Here's something to be thankful for as the first decade of the new millennium draws to a close: the mallrat is now on the endangered species list.
The flames of America’s once-steady love for the suburban shopping mall have been fanning out for the better part of a decade now. Many factors are to blame (or thank, depending on your perspective), and as the New York Times and others have reported this past year, the sagging economy is surely one of them. So too is the backlash against suburban sprawl and a renewed preference for city living and walkable neighborhoods.
I count myself among those who will not miss sitting in traffic, jockeying for a decent parking spot, or dodging packs of mallrats while still staying upwind of Yankee Candle.

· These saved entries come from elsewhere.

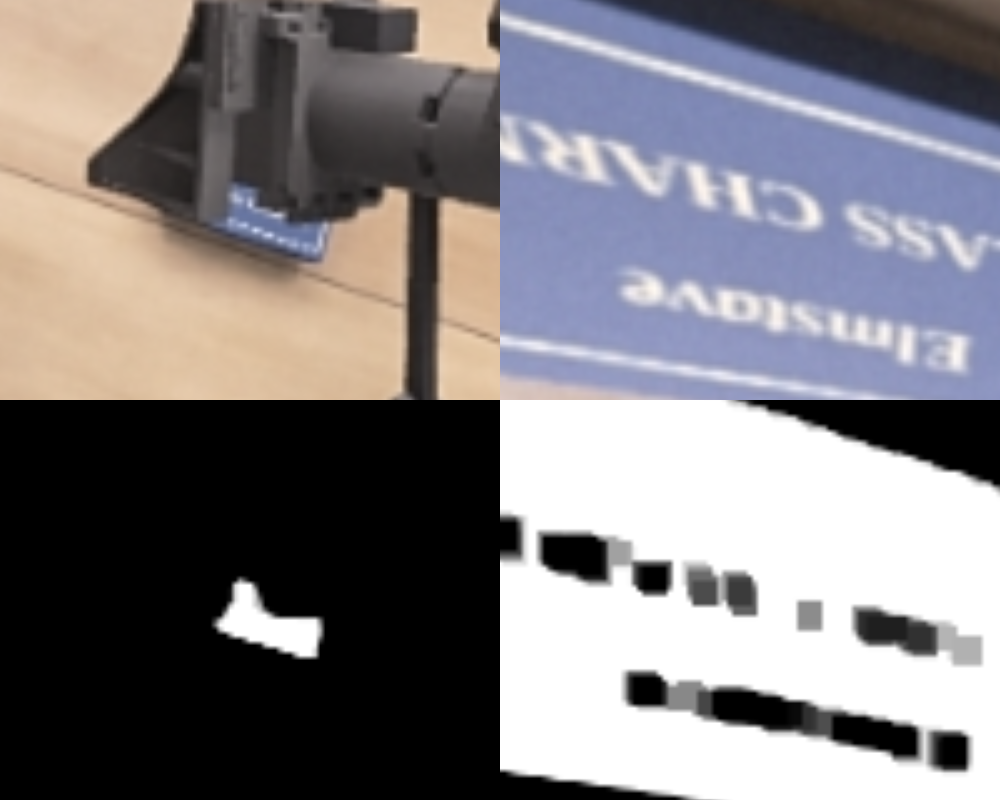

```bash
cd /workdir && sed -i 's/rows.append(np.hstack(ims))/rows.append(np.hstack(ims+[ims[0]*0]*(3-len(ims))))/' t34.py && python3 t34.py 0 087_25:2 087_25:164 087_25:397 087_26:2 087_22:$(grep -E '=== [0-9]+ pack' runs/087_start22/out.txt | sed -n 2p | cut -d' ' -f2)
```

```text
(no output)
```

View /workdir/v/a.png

In the 1990s, malls went up at a rate of 140 a year. Minnesota’s Mall of America -- the country’s largest mall -- opened its 4.2 million square feet of retail space in 1992. Things have changed since then. In an article written by Tim Folger in the summer 2008 issue of OnEarth, Ellen Dunham-Jones, the director of the Georgia Institute of Technology’s architecture program, reported that the number of indoor shopping malls built in 2006 had fallen to one. Just one.
It’s worth noting that Asia has missed out on this particular American shopping trend and has continued to expand its mallrat habitat at a breakneck pace.
Although I had read about Asia’s great mall race -- according to Forbes, the continent is now home to nine of the world’s 10 largest malls, six of which were built since 2004 -- I hadn’t quite realized how little they’d learned from America’s mall follies until I came across a documentary that originally aired in August on PBS.
In 2005, just as America’s mall-building era was grinding to a halt, China built the New South China Mall in Dongguan, China, some 50 kilometers south of Guangzhou and 90 kilometers north of Shenzhen. The project was driven by an “if you build it, they will come” mentality that didn't quite pan out. Nobody came. Really. Wikipedia cites a vacany rate of more than 99 percent, a statement that appears to be corroborated by PBS's video footage.
Though the mall's official Web site claims it is centrally located, the U.S.-based mall consultant featured in the film argues otherwise. There is no easy way to get to the New South China Mall, he says: no airport, no train station, no major highway. It’s an extreme lesson on the merits of transportation-oriented development, the mainstay of smart growth planners that puts homes, offices, shops, and entertainment in close proximity to public transportation.
The online version of PBS's documentary on the New South China Mall is 13 minutes long, and there are enough cringe-worthy moments to carry you through the first half with nary a blink: a skipping Teletubby that performs for no one, an eerie escalator to nowhere, a shop clerk who giggles as she confesses she has never made a single sale, and the mall consultant who tells the interviewer in all earnestness that the vast, vacuous space behind him is evidence for China surpassing the West.